In other words, and this is the most important missedfact, the studies that provided the strongest allusions to the existence of the ninth planet deliberately underestimated the large class of objects that could cast doubt on the ninth planet hypothesis.
But other studies have led to different conclusions. They used other methods, other telescopes, and selected other parts of the sky. The OSSOS dataset, for example, did not ignore perihelion objects that brought them close to Neptune, and examined approximately 0.3-0.4% of the sky.
When they looked for objects similar to Sedna, theyfound only nine of these. It may seem that this is not very much, but much more than the meager six objects that were known in 2016, when the legend of the “ninth planet” appeared. And when these OSSOS objects were analyzed, it turned out that their orbits were completely random. And no planet was needed.
And from the point of view of physics, this has an explanation. There are four possibilities that could explain not only Sedna, but also a handful of additional extreme TNOs that we have found since then, but which have never come close to the major planets of our solar system:
- Galactic tides could disturb these orbits, slowly stretching some of them and moving closer to Neptune for hundreds of millions of years.
- The approaches of other stars or wandering planets in our galaxy, which pass by our solar system, violated these objects and created these elongated orbits.
- The huge number of dwarf planets in the outer solar system that existed in its early stages gave rise to these extreme TNOs, but have since been ejected to a large extent.
- Or it was the ninth planet (or even two planets - nine and ten), which hid there and pushed extreme TNOs into their current orbits.
As always, we need more data and more qualitative data to solve this mystery of the universe.
Michelle Bannister, one of the leaders of OSSOS, believes that putting an end to the debate about the existence of the ninth planet is quite possible:
“A direct search for evidence will reveal moretrans-Neptune objects during surveys with well-characterized deviations. Dark Energy Survey will study the sky, which is far from the plane of the solar system. "Orbits with large deviations from the plane will thus be in its target range."
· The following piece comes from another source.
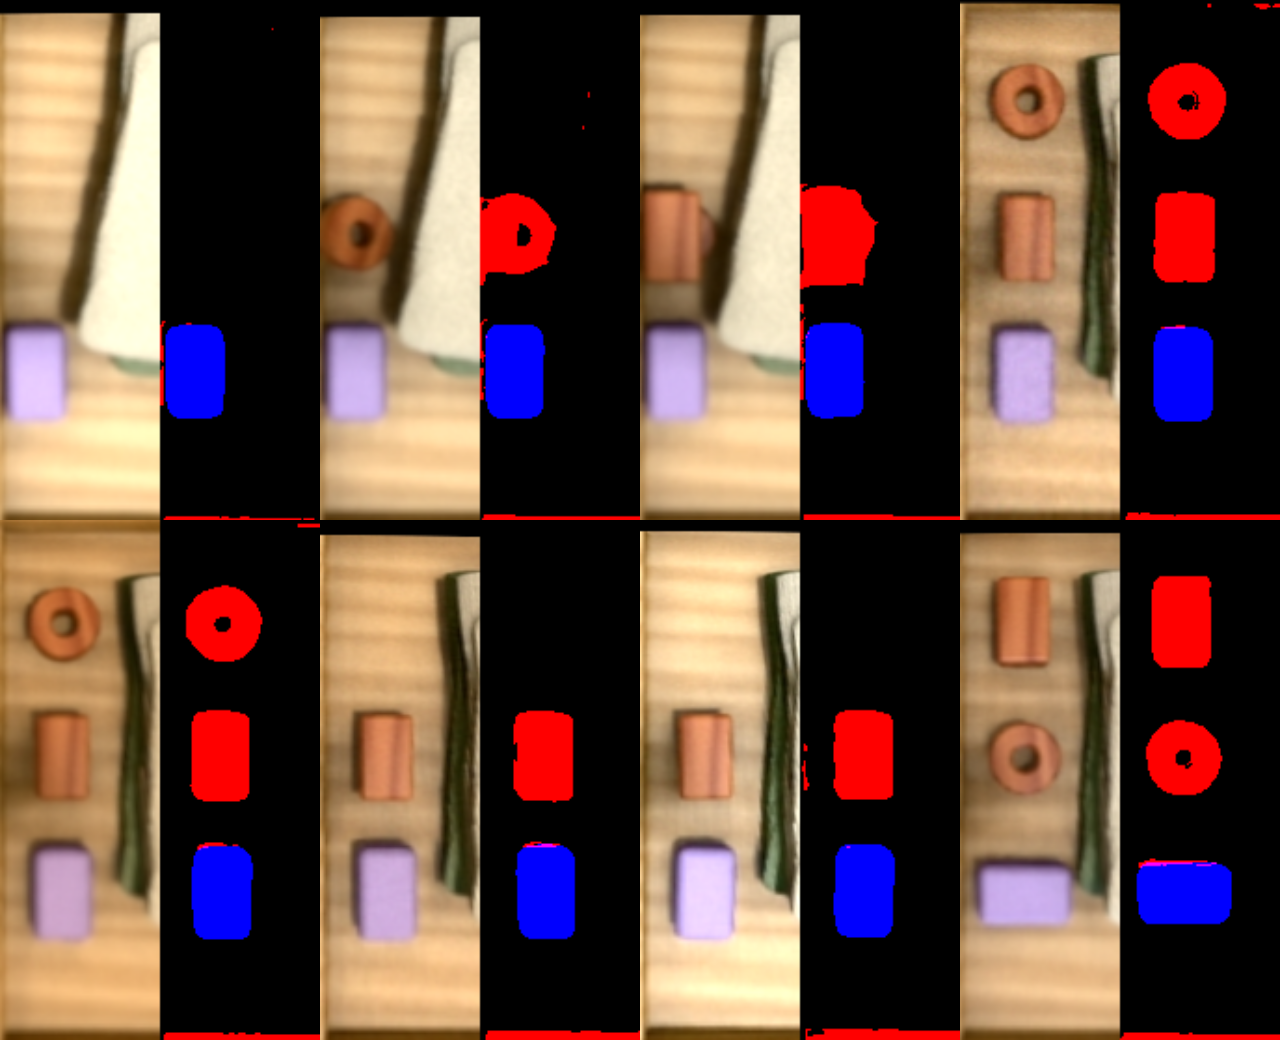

If there really was a real big planet outside Neptune, you would expect to find a large number of these objects with highly inclined and very eccentric orbits.
Just a few weeks ago, a new object, likeHe would have strengthened the hypothesis of the "ninth planet", but, apparently, this is another case from the category of "do not rush." This object was discovered during the same reviews and methods as other objects that speak in favor of the “ninth planet”, which means that they are vulnerable to the same errors. On the other hand, other reviews with other deviations do not need a ninth planet at all.
When you have a hammer, everything will look likenail. If you try to search for objects that speak in favor of the “ninth planet” and skip objects that do not support it, this does not mean that you will find this planet; this means that you need better data before you can understand what is really happening. We need not only to search for the ninth planet, but also to study the solar system outside the Kuiper belt as a whole.
New studies, improved sky surveysand better data in total promise to make the next decade of astronomy very interesting. Perhaps we will not only unravel the mystery of what is beyond Neptune, but also understand how the solar system as a whole is formed and evolves.
Or does the ninth planet still exist? Tell in our chat in Telegram.